Ela não respondeu. Não podia. Enquanto agarrava o cabo da espada dela, seu ser inteiro estava focado em apenas uma coisa; matar os responsáveis.

— Não! — Algo agarrou a mão dela. Ela tentou se desvencilhar, mas o que quer que fosse, era forte. — Você não pode matar eles!

Demorou um tempo para ela perceber que era o sacerdote.

— A culpa é deles… — Ela soltou um sussurro baixo e cheio de ódio. Ei tentou se livrar dele de novo, mas o aperto era forte demais. ­— Me solte!

— Não!

— Se eles não tivessem despertado aquele demônio, então mestre… — ainda estaria vivo. As palavras queimaram na garganta dela.

— Mesmo assim, não pode matar eles, Eiko!

Ela estava pronta para se livrar dele, mas quando o viu chorando, parou.

— Se eles não tivesse…

Ei tentou, mas as lágrimas eram fortes demais. Ela caiu, atingindo os joelhos no chão. Mas ela mal sentiu qualquer dor. A dormência a abraçava. Então ela não conseguiu segurar mais e chorou.

 — Por favor, Eiko… Você não teria feito o mesmo…? — O sacerdote a abraçou com força. — Eles estavam com medo… Você sabe o que é isso… Sentir medo e fraco… ver todos seus amigos e parentes morrendo sem conseguir fazer nada…

Eu sei… eu sei… mas se eles não tivesse… ela chorou mais alto, sua voz ecoando na floresta silenciosa.

Ei ainda estava chorando quando o sacerdote a trouxe de volta para o templo.
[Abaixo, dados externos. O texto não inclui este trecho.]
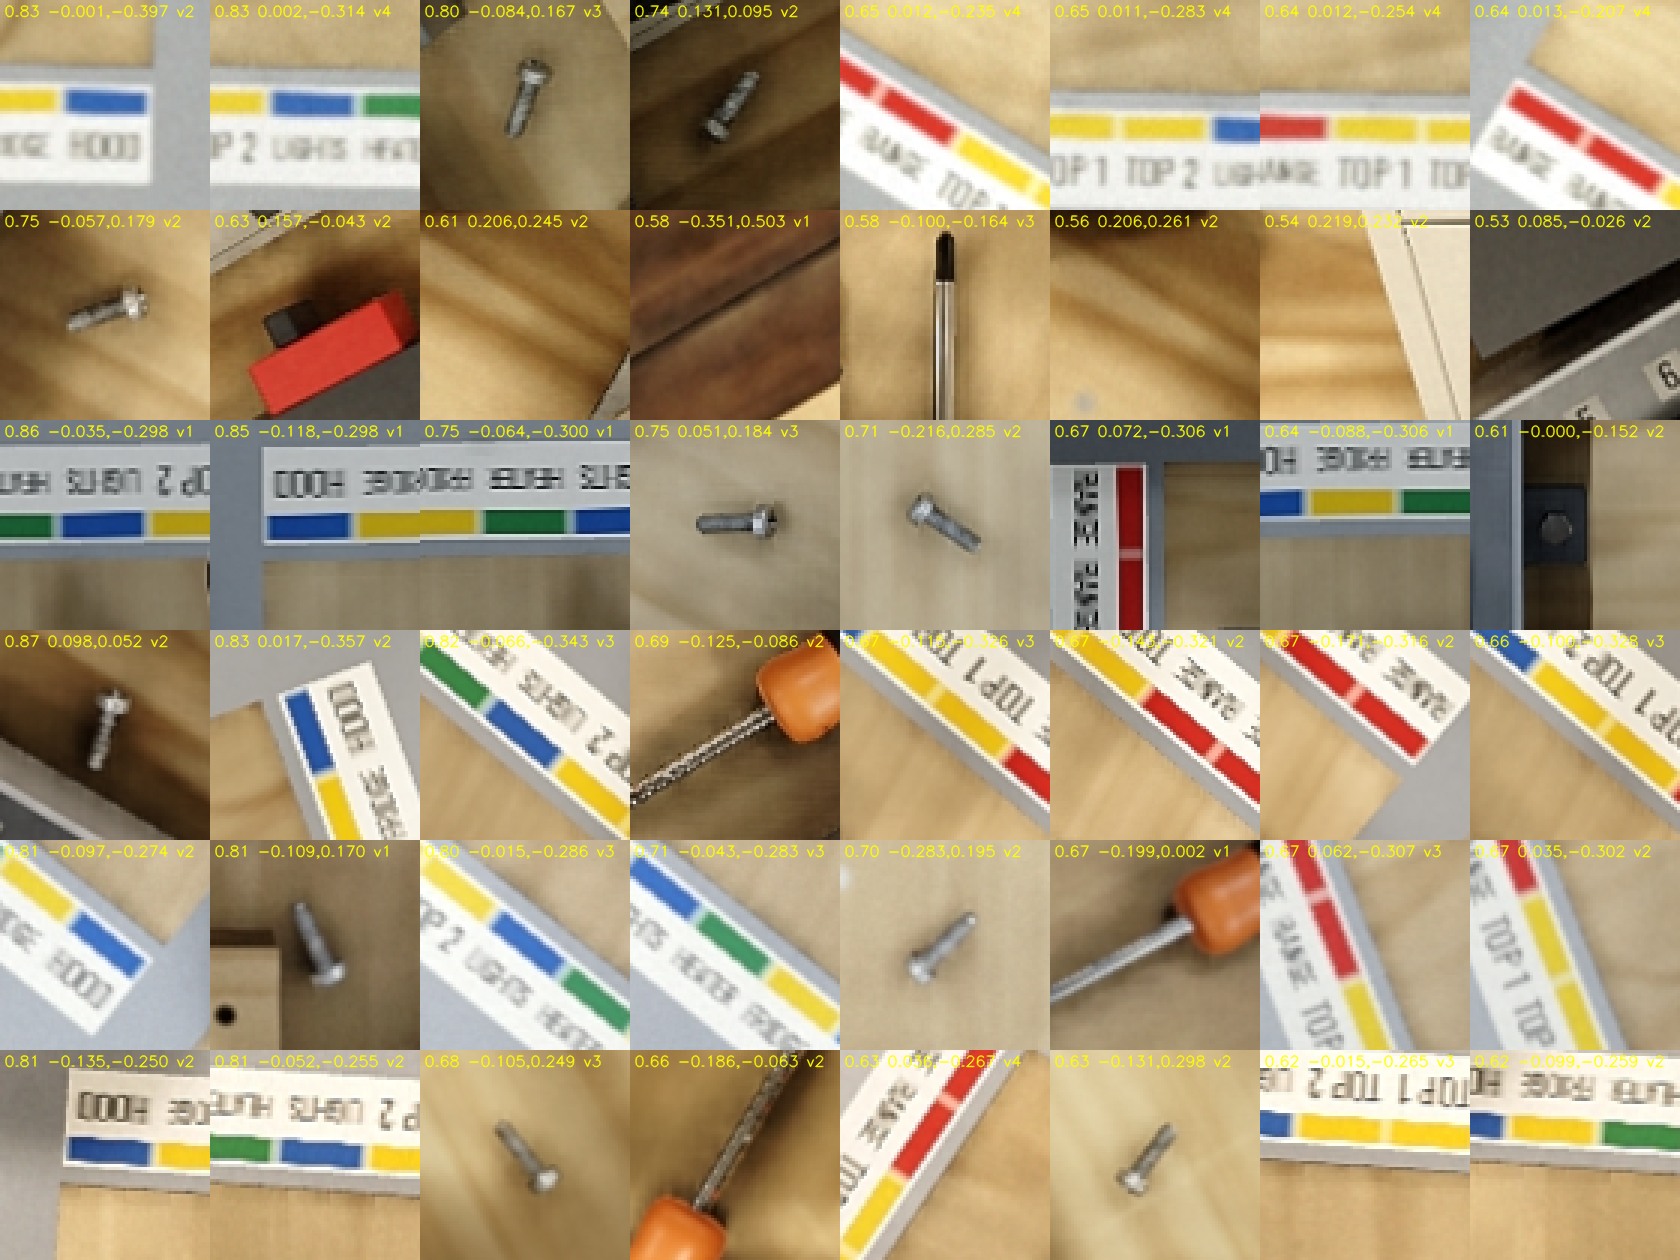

Ele a fez sentar longe de Tadayoshi, mas ela olhou para seu mestre.

Antes ele parecia frágil, mas agora estava vazio.

Morto… ela chorou de novo.

O mundo parecia despertar. O cheiro de madeira queimando, de ervas, cheiros que ela conhecia bem inundaram seu nariz. Mas o mais forte era o cheiro da morte.

Apesar do fogo, ela estava fria, e não importava quantas peles o sacerdote colocava nela, a dormência a abraçava.
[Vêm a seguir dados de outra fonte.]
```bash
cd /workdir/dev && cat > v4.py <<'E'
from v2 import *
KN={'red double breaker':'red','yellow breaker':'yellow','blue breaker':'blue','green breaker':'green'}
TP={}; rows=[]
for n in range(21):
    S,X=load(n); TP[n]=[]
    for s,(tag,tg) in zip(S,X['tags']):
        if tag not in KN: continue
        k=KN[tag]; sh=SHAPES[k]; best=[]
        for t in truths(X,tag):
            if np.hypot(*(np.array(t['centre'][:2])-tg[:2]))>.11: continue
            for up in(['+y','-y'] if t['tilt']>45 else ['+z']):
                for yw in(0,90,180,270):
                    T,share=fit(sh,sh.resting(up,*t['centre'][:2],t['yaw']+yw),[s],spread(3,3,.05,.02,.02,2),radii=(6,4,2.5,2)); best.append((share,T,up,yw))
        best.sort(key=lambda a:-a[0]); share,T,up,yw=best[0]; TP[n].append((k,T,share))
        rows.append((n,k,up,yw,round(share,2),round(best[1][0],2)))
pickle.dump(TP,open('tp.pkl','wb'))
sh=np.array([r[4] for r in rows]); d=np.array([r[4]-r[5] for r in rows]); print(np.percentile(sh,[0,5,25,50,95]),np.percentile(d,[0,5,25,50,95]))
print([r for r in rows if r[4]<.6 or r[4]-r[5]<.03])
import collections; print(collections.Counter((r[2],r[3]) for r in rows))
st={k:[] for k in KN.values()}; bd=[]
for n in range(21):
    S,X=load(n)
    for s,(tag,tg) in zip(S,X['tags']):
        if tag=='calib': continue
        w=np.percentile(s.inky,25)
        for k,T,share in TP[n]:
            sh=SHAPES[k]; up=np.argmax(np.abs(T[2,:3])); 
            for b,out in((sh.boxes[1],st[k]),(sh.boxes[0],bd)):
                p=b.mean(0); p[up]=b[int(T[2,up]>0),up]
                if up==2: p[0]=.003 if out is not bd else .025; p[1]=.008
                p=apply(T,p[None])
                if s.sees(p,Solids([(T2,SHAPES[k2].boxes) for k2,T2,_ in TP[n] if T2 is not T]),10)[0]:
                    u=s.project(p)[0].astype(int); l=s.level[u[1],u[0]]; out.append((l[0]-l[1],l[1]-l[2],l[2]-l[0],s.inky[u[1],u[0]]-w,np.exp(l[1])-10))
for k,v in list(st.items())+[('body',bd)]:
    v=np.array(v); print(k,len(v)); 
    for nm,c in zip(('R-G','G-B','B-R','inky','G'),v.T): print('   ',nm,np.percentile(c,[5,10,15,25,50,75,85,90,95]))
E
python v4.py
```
Os sons voltavam lentamente. Ei conseguia escutar pássaros piando, as folhas farfalhando, o templo gemendo quando o vento passava pelas pequenas fendas na madeira.

Mas nada de seu mestre.

Ele estava tão silencioso como uma rocha no fundo de um rio.

De repente ela soube que não era um sonho.

Ela sabia que Tadayoshi nunca mais abriria os olhos de novo.

Ela nunca mais escutaria a voz dele de novo. Ou sentiria a força dele quando ele a acertava com a espada de madeira.

Ela nunca mais seria o alvo das piadas dele.

O mundo continuava.

E Ei teria que continuar num mundo sem seu mestre.